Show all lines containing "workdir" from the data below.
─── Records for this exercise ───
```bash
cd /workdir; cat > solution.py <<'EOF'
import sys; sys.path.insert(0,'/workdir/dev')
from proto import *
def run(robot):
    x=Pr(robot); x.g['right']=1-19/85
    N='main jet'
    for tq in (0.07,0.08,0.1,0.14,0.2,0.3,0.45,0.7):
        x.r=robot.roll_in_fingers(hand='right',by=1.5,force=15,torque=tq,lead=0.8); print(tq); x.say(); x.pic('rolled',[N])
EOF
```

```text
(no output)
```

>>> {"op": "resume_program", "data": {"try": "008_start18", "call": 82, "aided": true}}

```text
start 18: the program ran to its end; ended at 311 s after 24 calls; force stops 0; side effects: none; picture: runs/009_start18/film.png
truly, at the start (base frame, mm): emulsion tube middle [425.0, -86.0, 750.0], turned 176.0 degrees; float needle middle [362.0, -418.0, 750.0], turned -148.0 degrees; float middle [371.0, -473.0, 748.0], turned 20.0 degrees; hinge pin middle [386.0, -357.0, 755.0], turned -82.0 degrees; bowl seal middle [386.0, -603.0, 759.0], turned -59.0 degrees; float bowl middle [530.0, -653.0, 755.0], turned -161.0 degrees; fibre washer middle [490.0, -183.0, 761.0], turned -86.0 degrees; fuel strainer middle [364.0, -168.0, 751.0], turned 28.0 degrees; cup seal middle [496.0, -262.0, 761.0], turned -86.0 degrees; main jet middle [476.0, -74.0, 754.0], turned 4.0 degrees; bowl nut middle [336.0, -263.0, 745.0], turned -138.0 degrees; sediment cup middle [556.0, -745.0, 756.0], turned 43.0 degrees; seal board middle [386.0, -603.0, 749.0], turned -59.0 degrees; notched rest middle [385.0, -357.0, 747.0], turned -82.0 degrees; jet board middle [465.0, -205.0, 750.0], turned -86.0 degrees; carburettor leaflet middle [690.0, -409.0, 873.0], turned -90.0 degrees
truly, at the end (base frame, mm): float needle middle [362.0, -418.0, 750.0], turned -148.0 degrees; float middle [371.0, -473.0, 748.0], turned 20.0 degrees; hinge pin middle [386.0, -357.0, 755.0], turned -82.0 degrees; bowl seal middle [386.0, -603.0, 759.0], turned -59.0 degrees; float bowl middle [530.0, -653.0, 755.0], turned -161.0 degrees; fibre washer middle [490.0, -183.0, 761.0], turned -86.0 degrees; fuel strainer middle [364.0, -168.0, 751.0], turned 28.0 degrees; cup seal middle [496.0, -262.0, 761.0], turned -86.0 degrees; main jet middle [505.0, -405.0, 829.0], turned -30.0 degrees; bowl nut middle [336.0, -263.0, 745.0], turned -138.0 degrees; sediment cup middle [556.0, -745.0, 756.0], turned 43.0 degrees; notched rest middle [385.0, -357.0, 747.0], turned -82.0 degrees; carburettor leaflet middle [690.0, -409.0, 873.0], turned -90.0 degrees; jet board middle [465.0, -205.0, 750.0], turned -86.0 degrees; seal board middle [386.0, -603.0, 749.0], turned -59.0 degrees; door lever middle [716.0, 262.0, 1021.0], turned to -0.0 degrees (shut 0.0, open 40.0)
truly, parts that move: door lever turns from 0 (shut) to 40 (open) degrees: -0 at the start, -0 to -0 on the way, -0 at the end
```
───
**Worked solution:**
cd /workdir; cat > solution.py <<'EOF'
import sys; sys.path.insert(0,'/workdir/dev')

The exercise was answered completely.